Several years ago our work led us to draw the Tree of Performance as a way to illustrate the difference between extrinsic and intrinsic motivation for a group of managers who were struggling to hit their goals. The idea of the image is to give the person in charge an idea of how many more levers they have to work with inside an individual, as opposed to the obvious "carrot and stick" behavioral outcome options. Recently, we began to return to this image as a way to suggest to business owners and executives that when it comes to power and influence the same could be true. Power typically only extends to the end of where the holder has the ability to monitor, and therefore control, outcomes (think US Military in a foreign country like Korea.) Influence, however, moves freely around and under borders, and trades on a completely different exchange: that of human emotion. It is our “ism” that flies around the world confounding leaders, and this greatly adds....
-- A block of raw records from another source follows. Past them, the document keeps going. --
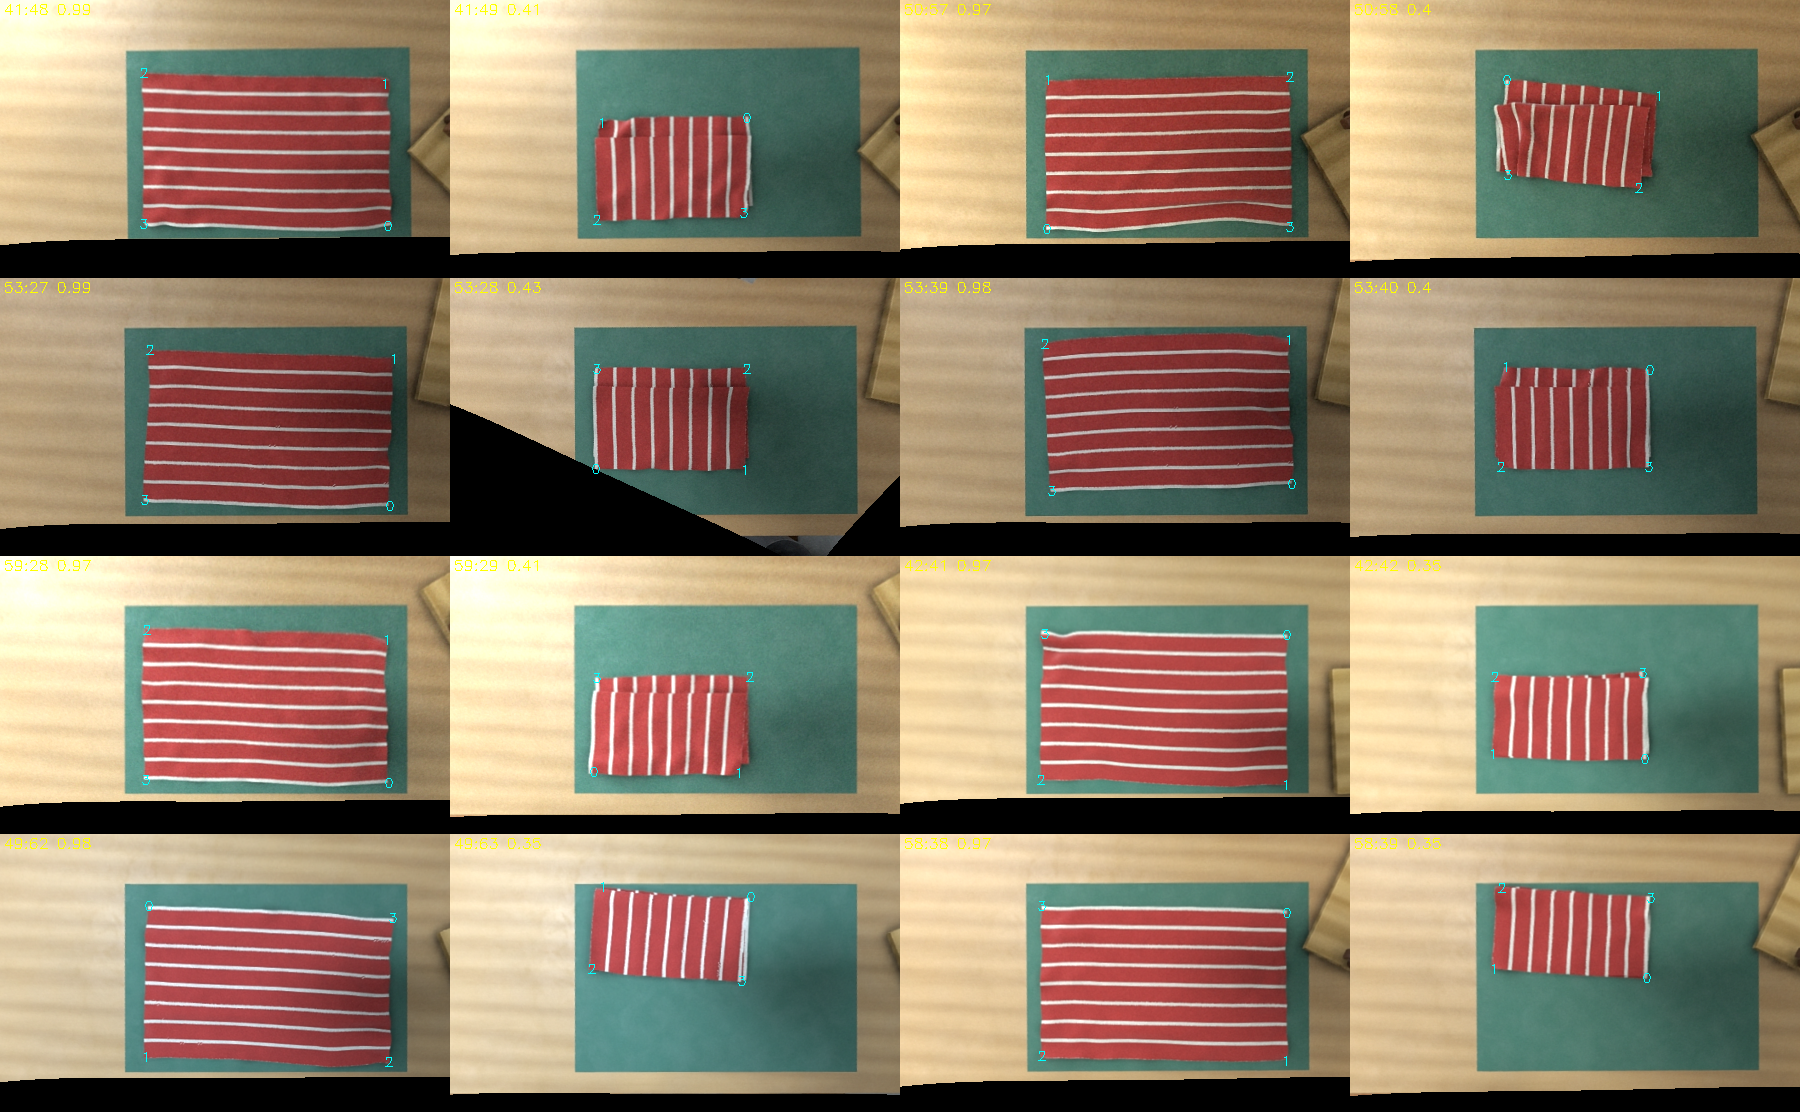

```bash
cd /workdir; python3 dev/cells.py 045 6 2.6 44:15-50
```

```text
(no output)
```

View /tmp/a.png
to our influence. Capitalism speaks to the roots of a person's need for self-improvement as they climb Maslow's ladder. In your own life as a leader you probably toggle back and forth between using your power and your influence without much notice. Our leadership engagements have left us considering the consequences that come from using power versus influence, and we have noticed that the latter far outpaces the former but can require more time and energy. When time is short, it helps to have practiced your verbal communication in tapping into your teams roots, or you will most likely go back to the old faithful: “my way or the highway” levers. What have you noticed in this area?
For more Leader topics try our post on Three Leader Lament That are Killing Your Culture.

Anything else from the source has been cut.